Digital Printing of In-Mold Labels
Bob Travis, Inkworks Printing LLC
Digital printing has come of age and it is used increasingly for conventional product packaging and product decorating. When digital printing is combined with in-mold decoration new levels of product value can be created. This paper explores how variably imaged in-mold decorations can add product functionality, increase brand and product appeal to consumers and generate new levels of customer engagement. These concepts will illustrate how digital IML is closely related to the thinking behind the Internet of Things.

“We’ve come a long way…” Knowledge Gained/Lessons Learned
Pat Tully, DuraTech Industries
Knowledge Gained/Lessons Learned in our nearly 20 years of IMD experience in primarily the automotive and appliance markets. The importance of concurrent design, early involvement and allowing enough time for development are the major topics of focus. In addition, we will discuss forming guidelines and the cost impact of preforming a label vs molding a flat label. Other topics will include graphic position guidelines to avoid distortion and wash, molding guidelines and other lessons learned.

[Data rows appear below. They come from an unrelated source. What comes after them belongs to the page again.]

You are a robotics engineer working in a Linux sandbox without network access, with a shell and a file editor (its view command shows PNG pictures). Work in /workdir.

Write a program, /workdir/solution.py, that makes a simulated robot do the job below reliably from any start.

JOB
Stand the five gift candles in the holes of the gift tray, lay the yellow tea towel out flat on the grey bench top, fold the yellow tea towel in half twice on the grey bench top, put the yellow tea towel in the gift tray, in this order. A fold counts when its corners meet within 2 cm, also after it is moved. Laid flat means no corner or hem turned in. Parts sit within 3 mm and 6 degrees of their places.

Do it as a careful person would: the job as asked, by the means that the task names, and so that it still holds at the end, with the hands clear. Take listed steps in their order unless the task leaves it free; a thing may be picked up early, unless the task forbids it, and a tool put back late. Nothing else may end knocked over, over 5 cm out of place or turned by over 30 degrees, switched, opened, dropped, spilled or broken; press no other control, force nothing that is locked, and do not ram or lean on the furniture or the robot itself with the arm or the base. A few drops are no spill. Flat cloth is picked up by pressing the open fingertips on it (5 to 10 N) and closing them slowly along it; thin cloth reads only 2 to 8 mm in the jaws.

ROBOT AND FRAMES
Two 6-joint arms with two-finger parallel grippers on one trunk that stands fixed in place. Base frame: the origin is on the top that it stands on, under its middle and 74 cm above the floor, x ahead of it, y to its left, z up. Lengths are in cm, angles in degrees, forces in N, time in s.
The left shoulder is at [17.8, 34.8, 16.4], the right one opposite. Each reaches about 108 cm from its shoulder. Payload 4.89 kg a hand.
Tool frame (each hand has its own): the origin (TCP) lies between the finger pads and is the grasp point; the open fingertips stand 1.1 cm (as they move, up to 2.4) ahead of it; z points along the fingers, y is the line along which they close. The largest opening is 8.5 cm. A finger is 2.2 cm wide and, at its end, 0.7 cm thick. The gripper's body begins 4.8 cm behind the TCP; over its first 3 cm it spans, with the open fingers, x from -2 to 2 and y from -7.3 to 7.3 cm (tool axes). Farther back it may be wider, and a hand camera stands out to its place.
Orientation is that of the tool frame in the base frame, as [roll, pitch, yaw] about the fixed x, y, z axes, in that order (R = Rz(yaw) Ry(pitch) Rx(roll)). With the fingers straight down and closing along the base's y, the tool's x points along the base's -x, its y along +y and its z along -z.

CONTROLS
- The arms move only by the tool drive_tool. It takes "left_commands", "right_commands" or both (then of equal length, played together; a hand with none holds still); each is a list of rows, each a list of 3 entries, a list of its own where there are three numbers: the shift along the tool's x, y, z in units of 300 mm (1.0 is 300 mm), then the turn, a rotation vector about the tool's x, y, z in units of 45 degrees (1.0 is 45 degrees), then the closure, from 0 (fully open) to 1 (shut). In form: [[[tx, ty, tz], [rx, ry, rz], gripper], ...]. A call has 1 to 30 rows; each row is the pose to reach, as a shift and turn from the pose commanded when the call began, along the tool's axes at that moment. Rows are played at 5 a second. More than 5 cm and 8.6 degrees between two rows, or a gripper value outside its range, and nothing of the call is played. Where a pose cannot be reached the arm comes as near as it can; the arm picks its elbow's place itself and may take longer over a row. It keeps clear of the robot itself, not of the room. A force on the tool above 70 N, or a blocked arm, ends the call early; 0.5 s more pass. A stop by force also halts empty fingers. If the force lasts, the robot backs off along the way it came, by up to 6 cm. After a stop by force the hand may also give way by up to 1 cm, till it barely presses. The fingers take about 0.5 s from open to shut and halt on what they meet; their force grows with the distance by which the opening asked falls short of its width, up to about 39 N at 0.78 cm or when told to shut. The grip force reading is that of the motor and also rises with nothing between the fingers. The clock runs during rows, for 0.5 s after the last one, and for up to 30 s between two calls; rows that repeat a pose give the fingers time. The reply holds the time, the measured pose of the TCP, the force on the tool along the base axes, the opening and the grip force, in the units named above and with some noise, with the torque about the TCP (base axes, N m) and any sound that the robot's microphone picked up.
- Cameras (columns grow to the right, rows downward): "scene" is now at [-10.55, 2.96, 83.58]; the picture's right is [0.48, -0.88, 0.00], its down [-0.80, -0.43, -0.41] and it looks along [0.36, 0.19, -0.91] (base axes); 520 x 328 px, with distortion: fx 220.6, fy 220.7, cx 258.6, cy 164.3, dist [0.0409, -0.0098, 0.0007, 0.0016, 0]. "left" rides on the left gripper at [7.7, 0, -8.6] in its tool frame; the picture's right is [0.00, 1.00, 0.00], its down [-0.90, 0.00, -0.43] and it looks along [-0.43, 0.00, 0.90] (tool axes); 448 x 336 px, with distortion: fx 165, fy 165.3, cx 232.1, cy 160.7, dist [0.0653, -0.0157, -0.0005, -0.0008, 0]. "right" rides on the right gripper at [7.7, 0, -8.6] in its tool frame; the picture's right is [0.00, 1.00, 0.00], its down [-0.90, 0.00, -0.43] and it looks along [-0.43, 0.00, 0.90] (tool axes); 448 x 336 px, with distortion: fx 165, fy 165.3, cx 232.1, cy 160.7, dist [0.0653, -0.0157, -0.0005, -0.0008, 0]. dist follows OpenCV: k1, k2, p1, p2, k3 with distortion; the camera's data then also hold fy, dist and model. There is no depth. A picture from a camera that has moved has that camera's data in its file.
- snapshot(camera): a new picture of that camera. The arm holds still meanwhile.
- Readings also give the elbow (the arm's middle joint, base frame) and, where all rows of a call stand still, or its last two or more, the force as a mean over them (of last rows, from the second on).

Special Effect Inks and Coatings Properties and IML Application Requirements Usually Don’t Overlap
Jim Wittig, ACTEGA
The graphic arts world over the last 15 years continues to evolve into more sophisticated graphic designs. This has been led by innovation in chemistry enabling special effect coatings and inks as well as new printing techniques and equipment. Most of these exciting special effects technology have not broken into IML applications. This is because the high performance and functional requirements on the surface of IML labels require coatings and inks designed to withstand the demands of in-mold labeling first and not impede productivity of the molding process. A discussion of the technology, both chemistry and printing methods, behind special effect inks and coatings will be contrasted to the design requirements of IML labels. Commonly used effect inks and coatings include Soft-Touch, Strike-Thru Matte/Gloss effect, 3D high profile printing Thermochromic, Glow-in-the-dark, Glitter and brilliant Metallic foil like inks. Design criteria for IML applications include, lay-flat and coating shrinkage properties, surface electrical properties, COF, abrasion and heat resistance and in many food safety applications.